The glucose tolerance test (GTT) is a diagnostic tool used to assess glucose metabolism and pancreatic function in the body. It is commonly employed to identify signs of diabetes or abnormalities in pancreatic function. In Figure 2, we conducted GTT evaluations among different groups of mice both before and after a 6-week period of regular diet and probiotic intervention. As described in Table 1 and Figure 1, following a 13-week high-fat diet induction, all five groups of mice (n = 30) were successfully induced into obesity. Given the comparable backgrounds of these obese mice, we specifically analyzed GTT in four mouse groups: placebo, HK-HM1, SK-HM1, and HK-HM1/LF. As expected, mice in the placebo, HK-HM1, SK-HM1, and HK-HM1/LF groups demonstrated consistent patterns in the elevation and decline of GTT variation (Figure 2A). Moreover, the GTT curves for these four groups at the designated time points of testing (15, 30, 60, and 120 min) were all higher compared to those of the normal mouse group. This outcome indicates that the 13-week high-fat diet intervention indeed worsened the GTT in these mice. To validate these observations, we computed the total area under the GTT curve among the mouse groups based on the data presented in Figure 2A. As depicted in Figure 2B, the placebo, HK-HM1, SK-HM1, and HK-HM1/LF groups indeed exhibited a significantly higher area under the GTT curve compared to the Normal control (p < 0.05). Additionally, when considering the surface area under the curve in healthy mice as 1, the respective surface areas under the curves for the placebo, HK-LM1, SK-LM1, and HK-LM1/LF groups (all obese mice) were 1.48, 1.52, 1.40, and 1.41. These results further support the notion that obesity indeed exacerbates glucose intolerance in mice by up to 40–50%.
The glucose tolerance of mice treated with a regular diet combined with probiotic formulations for six weeks is depicted in Figure 2C,D. In Figure 2C, HK-HM1, HK-HM1/LF, and SK-HM1/LF exhibited lower blood glucose levels than the Normal control at most tested time points. To validate this, we also calculated the total area under the glucose curve for each mouse group. As shown in Figure 2D, the placebo group demonstrated glucose tolerance similar to that of the normal mice, suggesting that dietary control alone (regular diet) contributes to improved glucose tolerance. Remarkably, the HK-HM1/LF and SK-HM1/LF mouse groups displayed a significantly lower area under the GTT curve compared to the normal mice (p < 0.05). Additionally, the SK-HM1/LF mouse groups exhibited a statistically lower area under the GTT curve compared to the placebo mice group (p < 0.05). Finally, assigning the area under the GTT curve of normal mice as 1, our analysis indicates that the probiotics HK-HM1, SK-HM1, HK-HM1/LF, and SK-HM1/LF could improve glucose tolerance by approximately 11%, 10.2%, 12.5%, and 17.4%, respectively.
In summary, these findings suggest that supplementation with SK-HM1/LF probiotic formulations leads to additional improvements in glucose tolerance.

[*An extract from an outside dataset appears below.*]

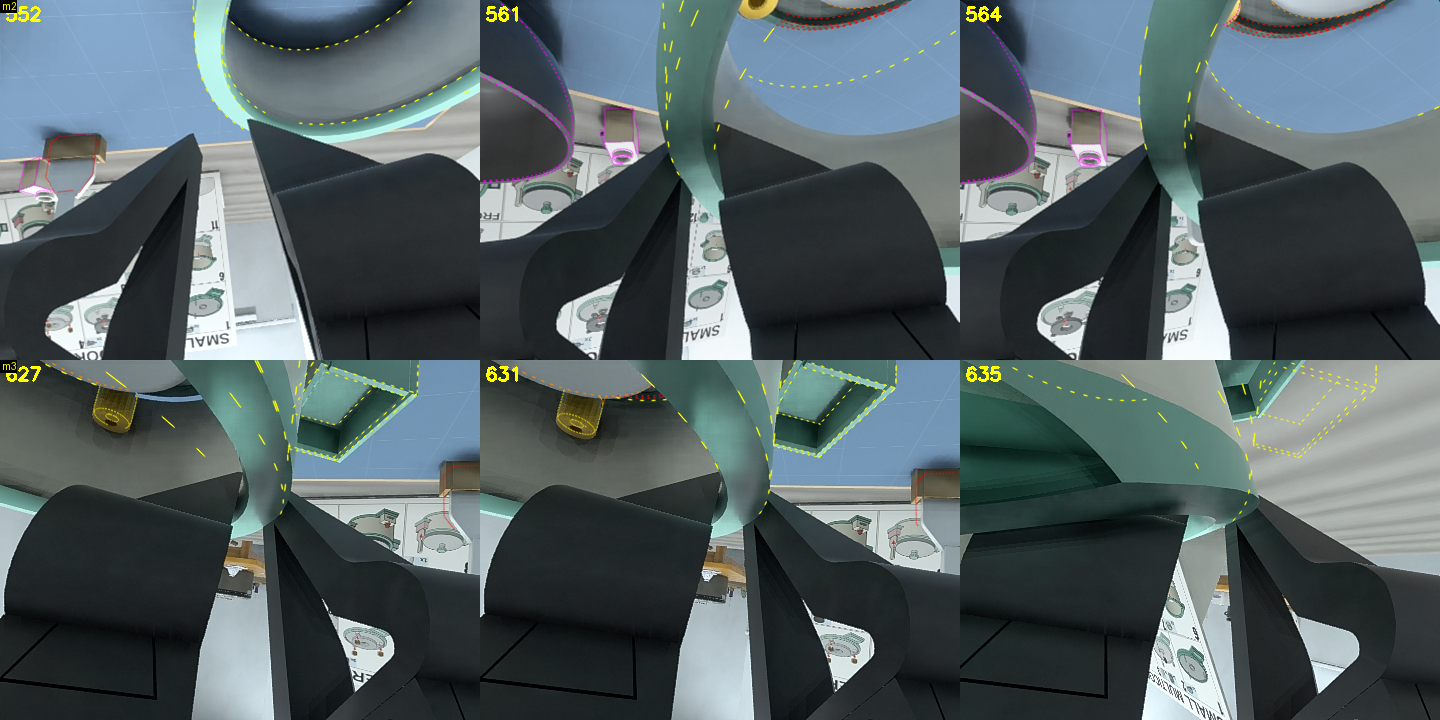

3.3. Insulin Sensitivity across Treatments

We also assessed insulin sensitivity before and after a 6-week period of regular dietary intake combined with one of four probiotic formulations (Figure 3). Figure 3A,B depict the ITT results in mice prior to the initiation of dietary and probiotic interventions. Considering that all 30 mice were induced into an obese state (Table 1 and Figure 1), ITTs were conducted on only 18 mice to reveal the baseline insulin sensitivity in these obese mice (Figure 3A,B). In Figure 3A, the glucose response curves for the three obese mice groups (placebo, HK-LM1, and SK-LM1) showed a consistent and significant elevation in blood glucose levels at 15, 30, 60, and 120 min post-glucose administration compared to the healthy control group. Additionally, the glucose concentration area under the curve (AUC) from 0 to 120 min (Figure 3B) demonstrated a significantly higher AUC in all three obese groups compared to the healthy group (p < 0.05), with no statistical differences among the obese groups. These results indicate a consistent reduction in insulin sensitivity among obese mice, confirming that obesity indeed worsens insulin sensitivity. Furthermore, normalizing the AUC of healthy mice to 1, the AUC values for the placebo, HK-LM1, and SK-LM1 groups were 1.42, 1.49, and 1.46, respectively. These findings reinforce the notion that obesity exacerbates insulin sensitivity in mice. Comparing these results with Figure 2B, it is evident that obesity similarly deteriorates both insulin sensitivity and glucose tolerance, with both parameters being affected by approximately 40–50%.
Figure 3C illustrates the insulin sensitivity results in obese mice after 6 weeks of dietary control and supplementation with probiotics. The glucose response curves among the six groups exhibit strikingly similar trends, indicating comparable insulin sensitivity across these groups. Further analysis of the overall insulin sensitivity among different groups, measured by the area under the curves (Figure 3D), reveals no statistically significant differences among the six groups of mice. These findings suggest that dietary control alone effectively improves insulin sensitivity in obese mice. However, regardless of the probiotic formulation administered, the mice did not experience additional benefits in insulin sensitivity.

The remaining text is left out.